Insurance contracts are often complex and difficult to verify outside the insurance relation. We show that standard one-period insurance policies with an upper limit and a deductible are the optimal incentive-compatible contracts in a competitive market with repeated interaction. Optimal group insurance policies involve a joint upper limit but individual deductibles and insurance brokers can play a role implementing such contracts for the group of clients. Our model provides new insights and predictions about the determinants of insurance.

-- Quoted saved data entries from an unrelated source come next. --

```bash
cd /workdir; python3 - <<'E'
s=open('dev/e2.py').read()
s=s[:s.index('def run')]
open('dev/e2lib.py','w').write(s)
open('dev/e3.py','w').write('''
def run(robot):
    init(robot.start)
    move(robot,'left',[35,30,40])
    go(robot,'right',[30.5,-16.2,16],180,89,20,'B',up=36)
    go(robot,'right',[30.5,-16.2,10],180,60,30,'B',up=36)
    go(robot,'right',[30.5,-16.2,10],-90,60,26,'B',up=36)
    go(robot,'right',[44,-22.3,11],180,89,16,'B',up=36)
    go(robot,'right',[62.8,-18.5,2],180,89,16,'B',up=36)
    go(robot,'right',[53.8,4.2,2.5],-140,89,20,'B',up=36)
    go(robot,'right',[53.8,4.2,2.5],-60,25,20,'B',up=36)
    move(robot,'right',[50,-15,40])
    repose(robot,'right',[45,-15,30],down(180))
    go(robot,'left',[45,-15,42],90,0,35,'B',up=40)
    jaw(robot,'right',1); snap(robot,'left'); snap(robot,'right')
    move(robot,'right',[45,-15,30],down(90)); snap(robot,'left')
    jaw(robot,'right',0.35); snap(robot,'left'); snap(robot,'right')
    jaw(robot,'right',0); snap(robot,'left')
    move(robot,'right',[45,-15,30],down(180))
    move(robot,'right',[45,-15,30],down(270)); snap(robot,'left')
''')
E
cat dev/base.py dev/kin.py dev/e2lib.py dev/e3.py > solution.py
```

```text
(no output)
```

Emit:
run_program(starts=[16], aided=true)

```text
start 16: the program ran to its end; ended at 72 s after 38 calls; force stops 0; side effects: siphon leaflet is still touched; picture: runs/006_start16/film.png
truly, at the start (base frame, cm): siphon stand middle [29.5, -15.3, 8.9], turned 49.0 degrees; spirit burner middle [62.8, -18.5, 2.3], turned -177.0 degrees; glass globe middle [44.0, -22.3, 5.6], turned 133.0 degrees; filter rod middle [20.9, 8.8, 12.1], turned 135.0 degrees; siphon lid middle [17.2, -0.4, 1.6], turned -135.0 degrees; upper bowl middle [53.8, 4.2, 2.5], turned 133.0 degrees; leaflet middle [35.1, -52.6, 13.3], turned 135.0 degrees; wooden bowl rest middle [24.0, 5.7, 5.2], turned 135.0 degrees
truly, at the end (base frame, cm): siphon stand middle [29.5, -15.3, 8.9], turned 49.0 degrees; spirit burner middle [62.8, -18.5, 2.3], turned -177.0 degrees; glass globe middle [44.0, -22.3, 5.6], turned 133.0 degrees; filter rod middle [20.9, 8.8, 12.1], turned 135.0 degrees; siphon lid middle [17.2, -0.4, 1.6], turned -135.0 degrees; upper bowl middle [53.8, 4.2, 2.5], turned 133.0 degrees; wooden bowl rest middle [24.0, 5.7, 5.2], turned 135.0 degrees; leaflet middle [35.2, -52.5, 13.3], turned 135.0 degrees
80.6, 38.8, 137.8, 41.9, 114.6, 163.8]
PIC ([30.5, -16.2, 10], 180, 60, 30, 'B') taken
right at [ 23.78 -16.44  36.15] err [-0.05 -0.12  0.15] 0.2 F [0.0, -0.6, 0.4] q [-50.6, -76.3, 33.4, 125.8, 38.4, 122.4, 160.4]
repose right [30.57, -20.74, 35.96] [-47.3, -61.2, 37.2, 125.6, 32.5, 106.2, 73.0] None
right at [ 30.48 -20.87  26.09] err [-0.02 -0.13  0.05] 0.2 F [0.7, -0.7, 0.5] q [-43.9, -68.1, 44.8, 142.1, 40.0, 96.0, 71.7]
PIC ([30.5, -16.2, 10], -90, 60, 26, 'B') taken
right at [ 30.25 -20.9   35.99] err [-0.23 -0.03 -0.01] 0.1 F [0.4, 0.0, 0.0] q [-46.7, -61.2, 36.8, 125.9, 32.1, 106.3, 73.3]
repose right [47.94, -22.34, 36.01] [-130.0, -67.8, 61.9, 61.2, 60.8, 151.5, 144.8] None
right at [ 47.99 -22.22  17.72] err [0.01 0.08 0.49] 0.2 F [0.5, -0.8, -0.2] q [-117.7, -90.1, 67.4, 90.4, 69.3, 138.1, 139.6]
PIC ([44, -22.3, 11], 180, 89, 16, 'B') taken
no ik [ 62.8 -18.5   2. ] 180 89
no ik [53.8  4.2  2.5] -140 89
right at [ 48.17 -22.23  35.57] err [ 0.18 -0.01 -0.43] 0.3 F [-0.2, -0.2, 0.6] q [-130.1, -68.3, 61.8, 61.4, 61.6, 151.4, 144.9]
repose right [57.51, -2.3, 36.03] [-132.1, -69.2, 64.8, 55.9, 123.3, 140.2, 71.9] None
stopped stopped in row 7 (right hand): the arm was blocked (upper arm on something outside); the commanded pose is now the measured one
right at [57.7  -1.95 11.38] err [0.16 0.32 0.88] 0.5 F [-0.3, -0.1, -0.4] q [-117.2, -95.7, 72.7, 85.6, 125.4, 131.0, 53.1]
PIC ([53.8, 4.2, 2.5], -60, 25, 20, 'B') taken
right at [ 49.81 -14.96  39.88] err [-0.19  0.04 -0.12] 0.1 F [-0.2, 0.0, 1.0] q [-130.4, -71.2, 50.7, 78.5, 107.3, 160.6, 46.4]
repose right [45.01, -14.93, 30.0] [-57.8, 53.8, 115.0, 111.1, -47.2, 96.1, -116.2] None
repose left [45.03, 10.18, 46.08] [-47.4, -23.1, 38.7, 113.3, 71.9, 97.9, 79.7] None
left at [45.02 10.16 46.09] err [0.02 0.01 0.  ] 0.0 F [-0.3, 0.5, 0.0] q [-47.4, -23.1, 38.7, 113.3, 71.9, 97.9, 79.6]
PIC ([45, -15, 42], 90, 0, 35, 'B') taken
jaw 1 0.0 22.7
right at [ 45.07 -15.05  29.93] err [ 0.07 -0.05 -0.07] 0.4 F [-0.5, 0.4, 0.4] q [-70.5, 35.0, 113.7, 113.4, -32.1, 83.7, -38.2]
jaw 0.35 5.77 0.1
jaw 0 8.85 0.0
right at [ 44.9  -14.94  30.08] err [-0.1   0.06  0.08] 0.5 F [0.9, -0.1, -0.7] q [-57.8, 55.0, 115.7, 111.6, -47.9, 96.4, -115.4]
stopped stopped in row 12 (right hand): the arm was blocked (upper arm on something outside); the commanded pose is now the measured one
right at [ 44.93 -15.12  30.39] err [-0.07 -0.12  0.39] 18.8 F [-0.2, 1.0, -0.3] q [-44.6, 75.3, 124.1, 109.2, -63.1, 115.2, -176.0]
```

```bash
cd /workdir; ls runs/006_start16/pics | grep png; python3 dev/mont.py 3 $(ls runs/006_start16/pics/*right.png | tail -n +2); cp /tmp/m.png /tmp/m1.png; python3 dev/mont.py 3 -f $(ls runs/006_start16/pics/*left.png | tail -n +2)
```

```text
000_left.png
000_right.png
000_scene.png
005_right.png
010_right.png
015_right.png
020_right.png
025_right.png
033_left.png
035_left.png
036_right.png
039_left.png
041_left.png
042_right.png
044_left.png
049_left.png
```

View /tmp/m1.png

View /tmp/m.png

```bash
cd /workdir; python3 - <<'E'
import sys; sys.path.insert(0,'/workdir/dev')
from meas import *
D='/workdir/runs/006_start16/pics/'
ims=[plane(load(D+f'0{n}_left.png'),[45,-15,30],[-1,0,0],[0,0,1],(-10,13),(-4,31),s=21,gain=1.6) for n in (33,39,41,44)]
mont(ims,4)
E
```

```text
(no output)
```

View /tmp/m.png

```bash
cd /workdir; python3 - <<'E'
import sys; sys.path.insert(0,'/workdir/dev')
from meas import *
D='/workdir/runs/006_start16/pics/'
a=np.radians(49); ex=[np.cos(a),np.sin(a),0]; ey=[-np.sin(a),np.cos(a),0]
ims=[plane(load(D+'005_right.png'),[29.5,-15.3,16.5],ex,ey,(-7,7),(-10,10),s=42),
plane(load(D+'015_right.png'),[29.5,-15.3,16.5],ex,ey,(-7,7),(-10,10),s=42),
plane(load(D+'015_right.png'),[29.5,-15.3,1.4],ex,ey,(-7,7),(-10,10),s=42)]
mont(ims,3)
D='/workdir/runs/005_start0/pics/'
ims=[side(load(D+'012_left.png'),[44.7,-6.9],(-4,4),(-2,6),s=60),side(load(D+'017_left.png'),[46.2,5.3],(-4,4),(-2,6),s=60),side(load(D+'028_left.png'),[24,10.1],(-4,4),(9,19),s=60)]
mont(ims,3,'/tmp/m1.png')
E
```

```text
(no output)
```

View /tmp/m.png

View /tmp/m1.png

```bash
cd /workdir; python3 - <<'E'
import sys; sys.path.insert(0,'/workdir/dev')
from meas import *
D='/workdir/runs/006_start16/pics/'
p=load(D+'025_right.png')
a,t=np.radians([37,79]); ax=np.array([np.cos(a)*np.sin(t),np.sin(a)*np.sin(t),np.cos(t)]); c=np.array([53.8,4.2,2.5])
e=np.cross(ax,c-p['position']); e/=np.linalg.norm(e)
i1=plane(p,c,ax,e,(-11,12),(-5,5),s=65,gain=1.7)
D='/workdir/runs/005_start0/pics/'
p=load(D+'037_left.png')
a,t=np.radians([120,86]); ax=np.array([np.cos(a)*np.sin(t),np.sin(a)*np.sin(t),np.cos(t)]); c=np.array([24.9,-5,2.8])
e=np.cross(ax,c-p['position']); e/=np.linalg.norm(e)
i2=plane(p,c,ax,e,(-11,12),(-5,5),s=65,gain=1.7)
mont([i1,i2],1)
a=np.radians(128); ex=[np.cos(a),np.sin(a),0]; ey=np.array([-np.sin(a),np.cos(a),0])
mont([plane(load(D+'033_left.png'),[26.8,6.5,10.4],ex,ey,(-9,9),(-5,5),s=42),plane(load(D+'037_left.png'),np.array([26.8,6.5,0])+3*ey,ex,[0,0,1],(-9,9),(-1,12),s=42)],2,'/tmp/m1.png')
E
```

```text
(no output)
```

DownloadFull Paper (PDF, 207 KB)

Pascal St-Amour

Despite evidence of correlations between financial and medical statuses and decisions, most models treat financial and health-related choices separately. This paper bridges this gap by proposing a tractable dynamic framework for the joint determination of optimal consumption, portfolio holdings, medical expenditures and health insurance. We solve for the optimal rules in closed form and capitalize on this tractability to gain a better understanding of the conditions under which separation between financial and health-related decisions is sensible, and of the pathways through which wealth and health determine allocations, welfare and other variables of interest such as expected longevity or the value of health. Furthermore we show that the model is consistent with the observed patterns of individual allocations and provide realistic estimate of the parameters that confirm the relevance of all the main characteristics of the model.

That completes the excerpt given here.